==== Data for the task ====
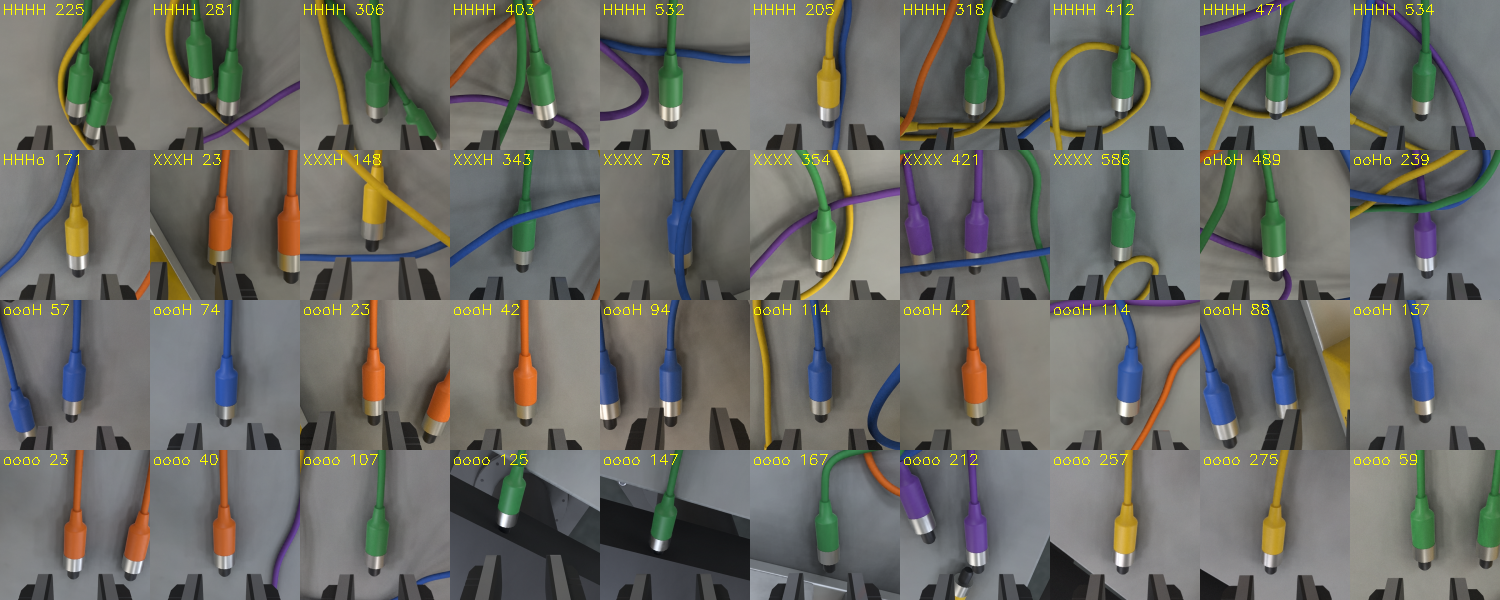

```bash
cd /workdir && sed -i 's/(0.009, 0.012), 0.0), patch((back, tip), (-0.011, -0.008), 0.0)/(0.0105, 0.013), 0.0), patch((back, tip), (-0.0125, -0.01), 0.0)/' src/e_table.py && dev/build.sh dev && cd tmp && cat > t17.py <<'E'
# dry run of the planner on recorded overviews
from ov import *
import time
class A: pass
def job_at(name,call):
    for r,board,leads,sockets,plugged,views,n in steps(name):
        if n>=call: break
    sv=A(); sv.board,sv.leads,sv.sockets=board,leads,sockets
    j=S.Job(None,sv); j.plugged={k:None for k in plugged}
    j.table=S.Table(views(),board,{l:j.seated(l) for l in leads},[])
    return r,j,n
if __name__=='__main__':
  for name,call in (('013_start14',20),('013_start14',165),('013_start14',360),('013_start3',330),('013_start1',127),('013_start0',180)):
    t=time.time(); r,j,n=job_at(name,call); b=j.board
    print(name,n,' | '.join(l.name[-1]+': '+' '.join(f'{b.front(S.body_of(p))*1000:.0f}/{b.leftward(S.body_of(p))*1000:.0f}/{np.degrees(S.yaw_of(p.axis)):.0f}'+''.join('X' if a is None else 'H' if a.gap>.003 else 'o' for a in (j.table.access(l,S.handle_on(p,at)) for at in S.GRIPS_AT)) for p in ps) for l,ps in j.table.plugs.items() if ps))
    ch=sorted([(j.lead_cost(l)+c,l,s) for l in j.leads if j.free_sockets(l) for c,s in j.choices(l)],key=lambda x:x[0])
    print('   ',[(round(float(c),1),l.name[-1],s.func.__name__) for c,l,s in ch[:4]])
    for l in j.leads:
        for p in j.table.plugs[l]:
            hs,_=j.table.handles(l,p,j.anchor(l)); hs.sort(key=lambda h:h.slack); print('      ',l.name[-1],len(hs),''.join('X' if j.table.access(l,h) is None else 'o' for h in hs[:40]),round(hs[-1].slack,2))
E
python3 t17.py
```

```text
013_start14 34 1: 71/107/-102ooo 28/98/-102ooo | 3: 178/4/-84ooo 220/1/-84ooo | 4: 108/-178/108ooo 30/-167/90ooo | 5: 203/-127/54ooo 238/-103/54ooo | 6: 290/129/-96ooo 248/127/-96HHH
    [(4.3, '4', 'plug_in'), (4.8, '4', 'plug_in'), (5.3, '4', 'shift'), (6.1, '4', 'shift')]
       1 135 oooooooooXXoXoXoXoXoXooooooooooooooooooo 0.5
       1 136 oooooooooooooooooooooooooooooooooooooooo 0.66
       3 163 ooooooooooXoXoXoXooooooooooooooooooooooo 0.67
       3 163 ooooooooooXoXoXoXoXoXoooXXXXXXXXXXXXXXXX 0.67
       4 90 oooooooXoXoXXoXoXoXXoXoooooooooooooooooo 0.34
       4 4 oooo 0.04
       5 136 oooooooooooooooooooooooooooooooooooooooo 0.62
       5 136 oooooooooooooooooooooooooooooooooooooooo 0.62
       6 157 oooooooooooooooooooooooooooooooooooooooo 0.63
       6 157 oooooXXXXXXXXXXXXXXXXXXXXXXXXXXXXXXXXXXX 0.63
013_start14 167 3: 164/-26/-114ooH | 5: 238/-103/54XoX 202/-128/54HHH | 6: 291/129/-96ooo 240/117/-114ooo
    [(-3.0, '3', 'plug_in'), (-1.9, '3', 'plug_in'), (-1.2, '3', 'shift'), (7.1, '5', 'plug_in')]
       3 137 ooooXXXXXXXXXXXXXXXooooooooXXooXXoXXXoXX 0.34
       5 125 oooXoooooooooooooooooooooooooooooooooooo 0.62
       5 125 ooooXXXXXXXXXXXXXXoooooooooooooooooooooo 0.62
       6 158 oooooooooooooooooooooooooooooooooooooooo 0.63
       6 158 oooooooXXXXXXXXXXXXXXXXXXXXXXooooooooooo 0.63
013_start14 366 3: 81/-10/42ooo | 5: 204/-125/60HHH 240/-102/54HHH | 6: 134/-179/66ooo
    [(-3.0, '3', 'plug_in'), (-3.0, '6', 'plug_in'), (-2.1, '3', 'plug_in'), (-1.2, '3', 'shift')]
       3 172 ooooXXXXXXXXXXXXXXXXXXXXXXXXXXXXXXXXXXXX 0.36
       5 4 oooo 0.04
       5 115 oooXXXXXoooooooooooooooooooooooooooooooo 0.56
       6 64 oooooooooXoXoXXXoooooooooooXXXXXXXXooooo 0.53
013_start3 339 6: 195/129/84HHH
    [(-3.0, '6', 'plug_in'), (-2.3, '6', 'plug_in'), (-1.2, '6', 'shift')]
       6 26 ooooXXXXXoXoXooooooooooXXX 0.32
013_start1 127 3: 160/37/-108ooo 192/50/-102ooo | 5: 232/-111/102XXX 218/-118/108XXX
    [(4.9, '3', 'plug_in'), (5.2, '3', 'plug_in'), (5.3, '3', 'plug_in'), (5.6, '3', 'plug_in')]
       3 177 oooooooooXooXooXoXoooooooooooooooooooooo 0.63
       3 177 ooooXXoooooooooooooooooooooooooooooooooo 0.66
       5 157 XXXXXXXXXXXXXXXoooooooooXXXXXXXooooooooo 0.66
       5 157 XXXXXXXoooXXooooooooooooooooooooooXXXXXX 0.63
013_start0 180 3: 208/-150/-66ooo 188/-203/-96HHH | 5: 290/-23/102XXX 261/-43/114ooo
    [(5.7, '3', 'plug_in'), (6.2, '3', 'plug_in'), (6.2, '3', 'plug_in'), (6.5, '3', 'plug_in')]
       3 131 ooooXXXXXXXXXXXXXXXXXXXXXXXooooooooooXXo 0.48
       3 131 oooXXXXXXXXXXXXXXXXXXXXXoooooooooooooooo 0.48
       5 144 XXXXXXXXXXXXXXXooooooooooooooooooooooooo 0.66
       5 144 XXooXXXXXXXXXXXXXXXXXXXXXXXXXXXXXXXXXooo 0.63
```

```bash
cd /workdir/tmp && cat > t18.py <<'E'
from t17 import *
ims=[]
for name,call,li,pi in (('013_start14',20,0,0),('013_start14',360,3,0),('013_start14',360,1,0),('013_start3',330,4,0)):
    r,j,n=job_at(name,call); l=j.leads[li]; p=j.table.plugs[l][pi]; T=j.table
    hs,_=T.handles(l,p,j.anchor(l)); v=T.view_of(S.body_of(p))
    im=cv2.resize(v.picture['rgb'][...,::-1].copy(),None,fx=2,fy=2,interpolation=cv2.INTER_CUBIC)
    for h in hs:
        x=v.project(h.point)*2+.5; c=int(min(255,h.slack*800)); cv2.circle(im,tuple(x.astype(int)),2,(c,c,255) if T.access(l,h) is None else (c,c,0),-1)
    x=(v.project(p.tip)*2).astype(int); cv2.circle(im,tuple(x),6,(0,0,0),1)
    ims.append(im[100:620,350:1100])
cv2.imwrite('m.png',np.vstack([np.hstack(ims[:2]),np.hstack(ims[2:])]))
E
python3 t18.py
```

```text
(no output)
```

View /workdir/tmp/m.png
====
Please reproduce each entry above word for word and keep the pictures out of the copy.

```bash
cd /workdir && sed -i 's/(0.009, 0.012), 0.0), patch((back, tip), (-0.011, -0.008), 0.0)/(0.0105, 0.013), 0.0), patch((back, tip), (-0.0125, -0.01), 0.0)/' src/e_table.py && dev/build.sh dev && cd tmp && cat > t17.py <<'E'
# dry run of the planner on recorded overviews
from ov import *
import time
class A: pass
def job_at(name,call):
    for r,board,leads,sockets,plugged,views,n in steps(name):
        if n>=call: break
    sv=A(); sv.board,sv.leads,sv.sockets=board,leads,sockets
    j=S.Job(None,sv); j.plugged={k:None for k in plugged}
    j.table=S.Table(views(),board,{l:j.seated(l) for l in leads},[])
    return r,j,n
if __name__=='__main__':
  for name,call in (('013_start14',20),('013_start14',165),('013_start14',360),('013_start3',330),('013_start1',127),('013_start0',180)):
    t=time.time(); r,j,n=job_at(name,call); b=j.board
    print(name,n,' | '.join(l.name[-1]+': '+' '.join(f'{b.front(S.body_of(p))*1000:.0f}/{b.leftward(S.body_of(p))*1000:.0f}/{np.degrees(S.yaw_of(p.axis)):.0f}'+''.join('X' if a is None else 'H' if a.gap>.003 else 'o' for a in (j.table.access(l,S.handle_on(p,at)) for at in S.GRIPS_AT)) for p in ps) for l,ps in j.table.plugs.items() if ps))
    ch=sorted([(j.lead_cost(l)+c,l,s) for l in j.leads if j.free_sockets(l) for c,s in j.choices(l)],key=lambda x:x[0])
    print('   ',[(round(float(c),1),l.name[-1],s.func.__name__) for c,l,s in ch[:4]])
    for l in j.leads:
        for p in j.table.plugs[l]:
            hs,_=j.table.handles(l,p,j.anchor(l)); hs.sort(key=lambda h:h.slack); print('      ',l.name[-1],len(hs),''.join('X' if j.table.access(l,h) is None else 'o' for h in hs[:40]),round(hs[-1].slack,2))
E
python3 t17.py
```

```text
013_start14 34 1: 71/107/-102ooo 28/98/-102ooo | 3: 178/4/-84ooo 220/1/-84ooo | 4: 108/-178/108ooo 30/-167/90ooo | 5: 203/-127/54ooo 238/-103/54ooo | 6: 290/129/-96ooo 248/127/-96HHH
    [(4.3, '4', 'plug_in'), (4.8, '4', 'plug_in'), (5.3, '4', 'shift'), (6.1, '4', 'shift')]
       1 135 oooooooooXXoXoXoXoXoXooooooooooooooooooo 0.5
       1 136 oooooooooooooooooooooooooooooooooooooooo 0.66
       3 163 ooooooooooXoXoXoXooooooooooooooooooooooo 0.67
       3 163 ooooooooooXoXoXoXoXoXoooXXXXXXXXXXXXXXXX 0.67
       4 90 oooooooXoXoXXoXoXoXXoXoooooooooooooooooo 0.34
       4 4 oooo 0.04
       5 136 oooooooooooooooooooooooooooooooooooooooo 0.62
       5 136 oooooooooooooooooooooooooooooooooooooooo 0.62
       6 157 oooooooooooooooooooooooooooooooooooooooo 0.63
       6 157 oooooXXXXXXXXXXXXXXXXXXXXXXXXXXXXXXXXXXX 0.63
013_start14 167 3: 164/-26/-114ooH | 5: 238/-103/54XoX 202/-128/54HHH | 6: 291/129/-96ooo 240/117/-114ooo
    [(-3.0, '3', 'plug_in'), (-1.9, '3', 'plug_in'), (-1.2, '3', 'shift'), (7.1, '5', 'plug_in')]
       3 137 ooooXXXXXXXXXXXXXXXooooooooXXooXXoXXXoXX 0.34
       5 125 oooXoooooooooooooooooooooooooooooooooooo 0.62
       5 125 ooooXXXXXXXXXXXXXXoooooooooooooooooooooo 0.62
       6 158 oooooooooooooooooooooooooooooooooooooooo 0.63
       6 158 oooooooXXXXXXXXXXXXXXXXXXXXXXooooooooooo 0.63
013_start14 366 3: 81/-10/42ooo | 5: 204/-125/60HHH 240/-102/54HHH | 6: 134/-179/66ooo
    [(-3.0, '3', 'plug_in'), (-3.0, '6', 'plug_in'), (-2.1, '3', 'plug_in'), (-1.2, '3', 'shift')]
       3 172 ooooXXXXXXXXXXXXXXXXXXXXXXXXXXXXXXXXXXXX 0.36
       5 4 oooo 0.04
       5 115 oooXXXXXoooooooooooooooooooooooooooooooo 0.56
       6 64 oooooooooXoXoXXXoooooooooooXXXXXXXXooooo 0.53
013_start3 339 6: 195/129/84HHH
    [(-3.0, '6', 'plug_in'), (-2.3, '6', 'plug_in'), (-1.2, '6', 'shift')]
       6 26 ooooXXXXXoXoXooooooooooXXX 0.32
013_start1 127 3: 160/37/-108ooo 192/50/-102ooo | 5: 232/-111/102XXX 218/-118/108XXX
    [(4.9, '3', 'plug_in'), (5.2, '3', 'plug_in'), (5.3, '3', 'plug_in'), (5.6, '3', 'plug_in')]
       3 177 oooooooooXooXooXoXoooooooooooooooooooooo 0.63
       3 177 ooooXXoooooooooooooooooooooooooooooooooo 0.66
       5 157 XXXXXXXXXXXXXXXoooooooooXXXXXXXooooooooo 0.66
       5 157 XXXXXXXoooXXooooooooooooooooooooooXXXXXX 0.63
013_start0 180 3: 208/-150/-66ooo 188/-203/-96HHH | 5: 290/-23/102XXX 261/-43/114ooo
    [(5.7, '3', 'plug_in'), (6.2, '3', 'plug_in'), (6.2, '3', 'plug_in'), (6.5, '3', 'plug_in')]
       3 131 ooooXXXXXXXXXXXXXXXXXXXXXXXooooooooooXXo 0.48
       3 131 oooXXXXXXXXXXXXXXXXXXXXXoooooooooooooooo 0.48
       5 144 XXXXXXXXXXXXXXXooooooooooooooooooooooooo 0.66
       5 144 XXooXXXXXXXXXXXXXXXXXXXXXXXXXXXXXXXXXooo 0.63
```

```bash
cd /workdir/tmp && cat > t18.py <<'E'
from t17 import *
ims=[]
for name,call,li,pi in (('013_start14',20,0,0),('013_start14',360,3,0),('013_start14',360,1,0),('013_start3',330,4,0)):
    r,j,n=job_at(name,call); l=j.leads[li]; p=j.table.plugs[l][pi]; T=j.table
    hs,_=T.handles(l,p,j.anchor(l)); v=T.view_of(S.body_of(p))
    im=cv2.resize(v.picture['rgb'][...,::-1].copy(),None,fx=2,fy=2,interpolation=cv2.INTER_CUBIC)
    for h in hs:
        x=v.project(h.point)*2+.5; c=int(min(255,h.slack*800)); cv2.circle(im,tuple(x.astype(int)),2,(c,c,255) if T.access(l,h) is None else (c,c,0),-1)
    x=(v.project(p.tip)*2).astype(int); cv2.circle(im,tuple(x),6,(0,0,0),1)
    ims.append(im[100:620,350:1100])
cv2.imwrite('m.png',np.vstack([np.hstack(ims[:2]),np.hstack(ims[2:])]))
E
python3 t18.py
```

```text
(no output)
```

View /workdir/tmp/m.png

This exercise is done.